Tabel 4.1 Pengaruh tegangan terhadap waktu pembentukan plasma

Tegangan (V) Bentuk plasma Waktu (detik) Suhu (oC)

150 kecil 67 66

180 sedang 39 51

225 Cukup besar 31 50

240 besar 24 49

Pada Tabel 4.1 dapat dilihat bahwa semakin tinggi tegangan yang digunakan maka akan semakin sedikit waktu yang dibutuhkan untuk pembentukan plasma, hal ini disebabkan tegangan yang tinggi akan memicu proses penjenuhan ikatan molekul air (H2O). Pada tegangan 240 V waktu yang dibutuhkan untuk pembentukan plasma adalah 24 detik artinya sebelum waktu tersebut berlangsung proses elektrolisis faraday yang ditandai adanya gelembung di sekitar katoda artinya terjadi penjenuhan ikatan molekul H2O ditunjukkan pada Gambar 4.3. Tabel 4.1 juga menunjukan hubungan suhu sesaat

terbentuknya plasma dengan tegangan, semakin tinggi tegangan yang digunakan untuk proses elektrolisis plasma maka suhu pada saat terbentuknya plasma juga semakin rendah.
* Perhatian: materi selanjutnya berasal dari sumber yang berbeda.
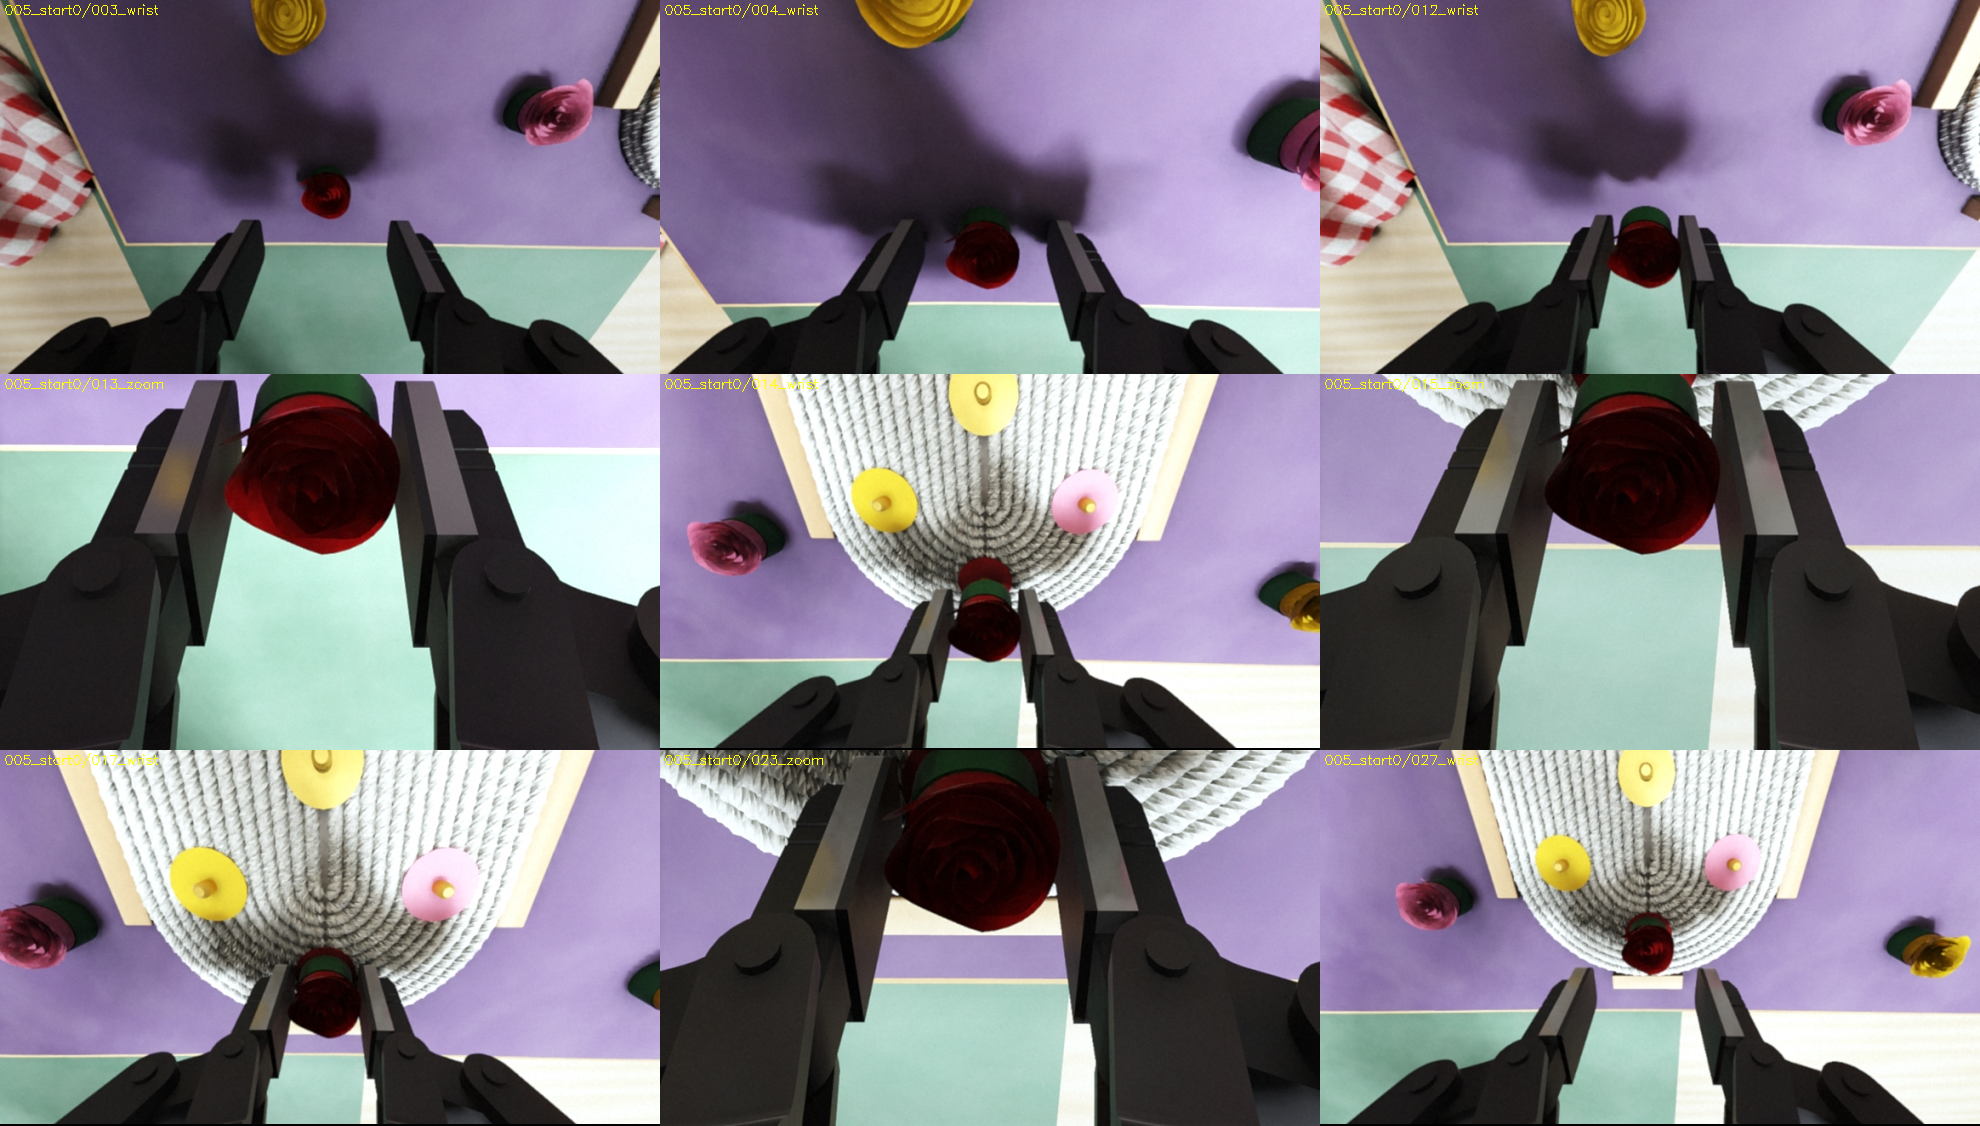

Sementara tegangan juga mempengaruhi bentuk plasma yaitu semakin besar tegangan yang digunakan pada penelitian ini maka akan semakin banyak elektron yang mengalami eksitasi (loncatan listrik) sehingga akan mempengaruhi bentuk plasma menjadi semakin besar. Pada Tabel 4.1 menunjukkan pada tegangan 240 V plasma terbentuk paling besar

Saat plasma mulai terbentuk, maka pengambilan data – data dapat dilakukan. Dalam pengambilan data dibutuhkan perlatan sistem pendingin. Sistem pendingin yang digunakan adalah sebuah coil yang terpasang didalam reaktor yang fungsinya mengalirkan air masuk reaktor dan keluar ke dalam steinless steel yang disirkulasikan ke dalam wadah berisi air dingin yang dicampur dengan es dengan menggunakan pompa sentrifugal. Coil tersebut memiliki dwifungsi yaitu sebagai sistem pendingin selain itu juga digunakan sebagai logam anoda. Sistem pendingin ini adalah merupakan modifikasi dari sistem pendingin sebelumnya dengan menghindarkan kontak secara langsung dengan larutan yang digunakan selama proses elektrolisis plasma berlangsung yang bertujuan untuk menjaga kestabilan plasma dalam proses elektrolisis plasma tersebut.